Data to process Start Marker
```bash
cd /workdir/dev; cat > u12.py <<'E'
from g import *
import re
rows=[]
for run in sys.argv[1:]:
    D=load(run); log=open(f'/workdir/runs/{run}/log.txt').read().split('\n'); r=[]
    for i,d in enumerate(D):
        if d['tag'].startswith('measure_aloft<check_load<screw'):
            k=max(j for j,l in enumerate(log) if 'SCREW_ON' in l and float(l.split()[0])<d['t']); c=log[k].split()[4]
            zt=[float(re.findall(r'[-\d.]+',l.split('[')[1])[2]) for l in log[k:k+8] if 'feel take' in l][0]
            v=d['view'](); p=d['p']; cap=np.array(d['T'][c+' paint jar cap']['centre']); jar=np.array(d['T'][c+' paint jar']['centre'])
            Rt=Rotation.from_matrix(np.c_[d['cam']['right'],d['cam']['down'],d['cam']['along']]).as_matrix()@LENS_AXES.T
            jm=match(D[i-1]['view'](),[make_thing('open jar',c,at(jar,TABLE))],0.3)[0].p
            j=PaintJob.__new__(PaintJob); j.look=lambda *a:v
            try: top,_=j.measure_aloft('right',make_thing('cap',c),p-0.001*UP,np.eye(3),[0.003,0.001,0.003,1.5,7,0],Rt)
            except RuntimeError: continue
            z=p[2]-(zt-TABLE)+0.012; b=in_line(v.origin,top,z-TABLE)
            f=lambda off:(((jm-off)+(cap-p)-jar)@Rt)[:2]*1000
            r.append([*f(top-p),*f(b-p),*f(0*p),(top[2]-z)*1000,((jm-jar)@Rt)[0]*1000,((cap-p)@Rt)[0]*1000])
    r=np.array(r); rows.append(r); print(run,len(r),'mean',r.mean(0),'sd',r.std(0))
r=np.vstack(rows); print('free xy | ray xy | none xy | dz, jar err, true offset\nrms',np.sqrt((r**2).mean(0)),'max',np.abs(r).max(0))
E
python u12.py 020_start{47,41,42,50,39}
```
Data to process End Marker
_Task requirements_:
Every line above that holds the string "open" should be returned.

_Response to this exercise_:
    D=load(run); log=open(f'/workdir/runs/{run}/log.txt').read().split('\n'); r=[]
            jm=match(D[i-1]['view'](),[make_thing('open jar',c,at(jar,TABLE))],0.3)[0].p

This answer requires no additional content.